Four, the first three factors will encourage settlement.

RECAP

When a plaintiff proves that a defendant is liable for a non-contractual obligation with malice, oppression or fraud on clear and convincing evidence a fact finder may award that plaintiff damages to punish and make an example of defendant.
In order to survive appeal on challenges as a taking, excessive fine, and due process, the plaintiff bears the burden of proving the three Neal factors: (1) reprehensibility; (2) proportionality of punitives to compensatory damages; and (3) proportionality of punitives to defendant’s wealth or financial position to ensure the policy goal of punitives.

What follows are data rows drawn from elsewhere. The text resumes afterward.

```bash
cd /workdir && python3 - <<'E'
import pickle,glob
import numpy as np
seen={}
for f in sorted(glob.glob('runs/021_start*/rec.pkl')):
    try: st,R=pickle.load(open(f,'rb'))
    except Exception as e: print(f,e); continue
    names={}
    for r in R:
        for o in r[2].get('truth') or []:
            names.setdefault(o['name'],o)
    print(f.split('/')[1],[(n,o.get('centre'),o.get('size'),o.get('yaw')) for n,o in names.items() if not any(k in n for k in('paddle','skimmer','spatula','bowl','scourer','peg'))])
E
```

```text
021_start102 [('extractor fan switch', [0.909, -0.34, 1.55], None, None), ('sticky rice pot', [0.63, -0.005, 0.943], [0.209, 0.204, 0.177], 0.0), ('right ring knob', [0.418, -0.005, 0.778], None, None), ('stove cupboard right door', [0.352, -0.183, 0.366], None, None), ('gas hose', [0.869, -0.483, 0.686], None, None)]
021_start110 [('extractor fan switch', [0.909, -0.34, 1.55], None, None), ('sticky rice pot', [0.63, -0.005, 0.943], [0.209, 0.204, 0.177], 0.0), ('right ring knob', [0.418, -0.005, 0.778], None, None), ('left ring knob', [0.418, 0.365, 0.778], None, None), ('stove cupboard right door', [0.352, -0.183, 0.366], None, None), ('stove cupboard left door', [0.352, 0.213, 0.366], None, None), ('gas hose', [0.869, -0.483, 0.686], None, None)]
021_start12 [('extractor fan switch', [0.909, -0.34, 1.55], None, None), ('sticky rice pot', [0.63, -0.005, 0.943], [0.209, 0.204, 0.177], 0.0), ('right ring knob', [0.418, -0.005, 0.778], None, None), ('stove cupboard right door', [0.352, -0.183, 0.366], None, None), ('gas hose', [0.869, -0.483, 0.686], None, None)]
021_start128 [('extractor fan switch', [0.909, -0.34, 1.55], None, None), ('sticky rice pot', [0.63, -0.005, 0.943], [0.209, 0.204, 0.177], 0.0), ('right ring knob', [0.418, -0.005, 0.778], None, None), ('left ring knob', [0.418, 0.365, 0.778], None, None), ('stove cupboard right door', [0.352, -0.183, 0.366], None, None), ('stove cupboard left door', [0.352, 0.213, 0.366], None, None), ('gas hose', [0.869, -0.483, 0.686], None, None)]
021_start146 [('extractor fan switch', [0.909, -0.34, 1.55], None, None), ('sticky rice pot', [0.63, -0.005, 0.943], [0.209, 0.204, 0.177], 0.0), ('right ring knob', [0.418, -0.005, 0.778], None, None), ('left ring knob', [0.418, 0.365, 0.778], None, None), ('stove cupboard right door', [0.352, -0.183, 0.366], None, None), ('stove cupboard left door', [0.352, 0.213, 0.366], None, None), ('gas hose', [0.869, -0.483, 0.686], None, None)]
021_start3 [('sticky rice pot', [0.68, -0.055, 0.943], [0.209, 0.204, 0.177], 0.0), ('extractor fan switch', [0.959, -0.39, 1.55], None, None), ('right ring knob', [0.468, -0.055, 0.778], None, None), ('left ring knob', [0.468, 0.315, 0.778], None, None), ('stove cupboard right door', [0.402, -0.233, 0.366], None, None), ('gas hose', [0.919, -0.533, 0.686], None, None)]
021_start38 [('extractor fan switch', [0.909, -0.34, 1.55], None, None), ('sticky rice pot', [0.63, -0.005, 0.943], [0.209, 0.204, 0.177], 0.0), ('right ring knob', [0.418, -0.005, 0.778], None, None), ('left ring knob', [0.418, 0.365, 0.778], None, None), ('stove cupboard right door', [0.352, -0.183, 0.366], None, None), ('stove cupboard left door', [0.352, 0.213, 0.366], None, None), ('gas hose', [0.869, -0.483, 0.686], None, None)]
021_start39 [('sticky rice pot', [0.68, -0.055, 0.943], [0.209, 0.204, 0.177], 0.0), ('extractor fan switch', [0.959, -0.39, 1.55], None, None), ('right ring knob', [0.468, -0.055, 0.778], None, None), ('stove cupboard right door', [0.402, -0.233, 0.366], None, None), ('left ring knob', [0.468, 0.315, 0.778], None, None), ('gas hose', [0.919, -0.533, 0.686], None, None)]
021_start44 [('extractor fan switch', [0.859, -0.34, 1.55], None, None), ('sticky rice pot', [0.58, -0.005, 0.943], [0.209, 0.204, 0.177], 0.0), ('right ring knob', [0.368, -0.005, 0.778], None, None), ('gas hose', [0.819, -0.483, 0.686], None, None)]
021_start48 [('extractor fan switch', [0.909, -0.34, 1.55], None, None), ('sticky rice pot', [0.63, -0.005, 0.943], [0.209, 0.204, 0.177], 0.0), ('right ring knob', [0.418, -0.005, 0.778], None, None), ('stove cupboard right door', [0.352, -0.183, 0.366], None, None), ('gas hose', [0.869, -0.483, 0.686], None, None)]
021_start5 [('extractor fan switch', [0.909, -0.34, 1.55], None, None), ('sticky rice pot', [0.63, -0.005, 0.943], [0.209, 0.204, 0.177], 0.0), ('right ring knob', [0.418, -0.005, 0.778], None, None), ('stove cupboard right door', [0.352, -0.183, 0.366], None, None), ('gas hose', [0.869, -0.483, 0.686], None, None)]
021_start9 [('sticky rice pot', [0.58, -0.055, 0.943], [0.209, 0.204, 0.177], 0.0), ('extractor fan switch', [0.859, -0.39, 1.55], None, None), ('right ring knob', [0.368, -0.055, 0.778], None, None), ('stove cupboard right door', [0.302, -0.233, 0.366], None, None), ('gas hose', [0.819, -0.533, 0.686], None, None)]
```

The final element, proportionality of punitives to defendant’s wealth or financial position to ensure the policy goal of punitives can be daunting, because the general rule is that financial discovery is not available until after the award, which may prove to late, with too little time to obtain the necessary evidence.
Two tools exist. One, The absolute right, without any order, of a plaintiff to identification of document and witnesses necessary to establish financial position for purposes of issuing a subpoena for trial, under Civil Code section 3295. Two, seeking a court order for financial discovery under Civil Code section 3295, on good cause, or proving with evidence that plaintiff is very likely to obtain an award for punitives.
There are four strategic reasons to seek such an award. One, reduce risk of insufficient time after the award. Two, even if denied, the court may be more amenable to financial discovery after the award. Three, if granted, the court will be well aware that punitives have been found to be very likely. Four, the first three factors may motivate defendant to make a more favorable settlement offer.